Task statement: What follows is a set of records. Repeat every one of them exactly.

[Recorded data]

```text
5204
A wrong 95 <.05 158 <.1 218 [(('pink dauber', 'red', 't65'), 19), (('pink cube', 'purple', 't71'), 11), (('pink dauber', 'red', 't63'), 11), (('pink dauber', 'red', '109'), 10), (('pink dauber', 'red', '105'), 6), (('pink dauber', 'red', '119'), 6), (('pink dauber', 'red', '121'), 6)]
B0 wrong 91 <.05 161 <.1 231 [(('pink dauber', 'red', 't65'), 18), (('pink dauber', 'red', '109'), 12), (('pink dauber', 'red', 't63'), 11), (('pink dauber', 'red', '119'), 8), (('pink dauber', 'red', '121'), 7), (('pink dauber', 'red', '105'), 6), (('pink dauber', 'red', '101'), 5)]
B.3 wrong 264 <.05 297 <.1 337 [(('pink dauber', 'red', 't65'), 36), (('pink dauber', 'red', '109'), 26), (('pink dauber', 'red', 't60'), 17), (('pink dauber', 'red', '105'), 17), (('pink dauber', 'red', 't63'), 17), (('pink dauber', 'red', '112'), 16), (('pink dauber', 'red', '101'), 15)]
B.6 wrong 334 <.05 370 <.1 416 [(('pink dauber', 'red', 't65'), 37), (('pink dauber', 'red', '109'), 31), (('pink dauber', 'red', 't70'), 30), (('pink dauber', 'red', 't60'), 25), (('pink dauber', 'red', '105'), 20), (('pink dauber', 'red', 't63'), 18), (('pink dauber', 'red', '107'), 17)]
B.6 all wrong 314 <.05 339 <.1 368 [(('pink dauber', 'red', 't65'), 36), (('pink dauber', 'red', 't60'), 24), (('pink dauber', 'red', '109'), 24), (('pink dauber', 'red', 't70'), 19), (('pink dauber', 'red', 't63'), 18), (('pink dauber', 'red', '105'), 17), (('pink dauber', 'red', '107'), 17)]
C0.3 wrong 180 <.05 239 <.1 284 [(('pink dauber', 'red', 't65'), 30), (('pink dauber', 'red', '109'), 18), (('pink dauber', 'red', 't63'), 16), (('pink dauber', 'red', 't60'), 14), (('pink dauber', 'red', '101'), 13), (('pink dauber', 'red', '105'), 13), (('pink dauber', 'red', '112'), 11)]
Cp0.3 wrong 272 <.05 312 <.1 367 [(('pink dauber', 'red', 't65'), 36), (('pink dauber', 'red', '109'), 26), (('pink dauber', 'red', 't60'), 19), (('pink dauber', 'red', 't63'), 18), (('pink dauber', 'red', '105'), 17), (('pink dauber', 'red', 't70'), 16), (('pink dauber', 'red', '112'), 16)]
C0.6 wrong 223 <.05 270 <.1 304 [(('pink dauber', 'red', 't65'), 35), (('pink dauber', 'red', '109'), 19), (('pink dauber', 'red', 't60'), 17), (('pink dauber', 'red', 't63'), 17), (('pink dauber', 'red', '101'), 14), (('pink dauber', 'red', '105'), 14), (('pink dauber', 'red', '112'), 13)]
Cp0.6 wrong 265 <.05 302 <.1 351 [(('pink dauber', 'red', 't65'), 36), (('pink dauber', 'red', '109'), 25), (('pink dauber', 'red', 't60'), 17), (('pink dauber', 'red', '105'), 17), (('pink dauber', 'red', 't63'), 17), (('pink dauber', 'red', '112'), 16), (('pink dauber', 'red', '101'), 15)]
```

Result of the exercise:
```text
5204
A wrong 95 <.05 158 <.1 218 [(('pink dauber', 'red', 't65'), 19), (('pink cube', 'purple', 't71'), 11), (('pink dauber', 'red', 't63'), 11), (('pink dauber', 'red', '109'), 10), (('pink dauber', 'red', '105'), 6), (('pink dauber', 'red', '119'), 6), (('pink dauber', 'red', '121'), 6)]
B0 wrong 91 <.05 161 <.1 231 [(('pink dauber', 'red', 't65'), 18), (('pink dauber', 'red', '109'), 12), (('pink dauber', 'red', 't63'), 11), (('pink dauber', 'red', '119'), 8), (('pink dauber', 'red', '121'), 7), (('pink dauber', 'red', '105'), 6), (('pink dauber', 'red', '101'), 5)]
B.3 wrong 264 <.05 297 <.1 337 [(('pink dauber', 'red', 't65'), 36), (('pink dauber', 'red', '109'), 26), (('pink dauber', 'red', 't60'), 17), (('pink dauber', 'red', '105'), 17), (('pink dauber', 'red', 't63'), 17), (('pink dauber', 'red', '112'), 16), (('pink dauber', 'red', '101'), 15)]
B.6 wrong 334 <.05 370 <.1 416 [(('pink dauber', 'red', 't65'), 37), (('pink dauber', 'red', '109'), 31), (('pink dauber', 'red', 't70'), 30), (('pink dauber', 'red', 't60'), 25), (('pink dauber', 'red', '105'), 20), (('pink dauber', 'red', 't63'), 18), (('pink dauber', 'red', '107'), 17)]
B.6 all wrong 314 <.05 339 <.1 368 [(('pink dauber', 'red', 't65'), 36), (('pink dauber', 'red', 't60'), 24), (('pink dauber', 'red', '109'), 24), (('pink dauber', 'red', 't70'), 19), (('pink dauber', 'red', 't63'), 18), (('pink dauber', 'red', '105'), 17), (('pink dauber', 'red', '107'), 17)]
C0.3 wrong 180 <.05 239 <.1 284 [(('pink dauber', 'red', 't65'), 30), (('pink dauber', 'red', '109'), 18), (('pink dauber', 'red', 't63'), 16), (('pink dauber', 'red', 't60'), 14), (('pink dauber', 'red', '101'), 13), (('pink dauber', 'red', '105'), 13), (('pink dauber', 'red', '112'), 11)]
Cp0.3 wrong 272 <.05 312 <.1 367 [(('pink dauber', 'red', 't65'), 36), (('pink dauber', 'red', '109'), 26), (('pink dauber', 'red', 't60'), 19), (('pink dauber', 'red', 't63'), 18), (('pink dauber', 'red', '105'), 17), (('pink dauber', 'red', 't70'), 16), (('pink dauber', 'red', '112'), 16)]
C0.6 wrong 223 <.05 270 <.1 304 [(('pink dauber', 'red', 't65'), 35), (('pink dauber', 'red', '109'), 19), (('pink dauber', 'red', 't60'), 17), (('pink dauber', 'red', 't63'), 17), (('pink dauber', 'red', '101'), 14), (('pink dauber', 'red', '105'), 14), (('pink dauber', 'red', '112'), 13)]
Cp0.6 wrong 265 <.05 302 <.1 351 [(('pink dauber', 'red', 't65'), 36), (('pink dauber', 'red', '109'), 25), (('pink dauber', 'red', 't60'), 17), (('pink dauber', 'red', '105'), 17), (('pink dauber', 'red', 't63'), 17), (('pink dauber', 'red', '112'), 16), (('pink dauber', 'red', '101'), 15)]
```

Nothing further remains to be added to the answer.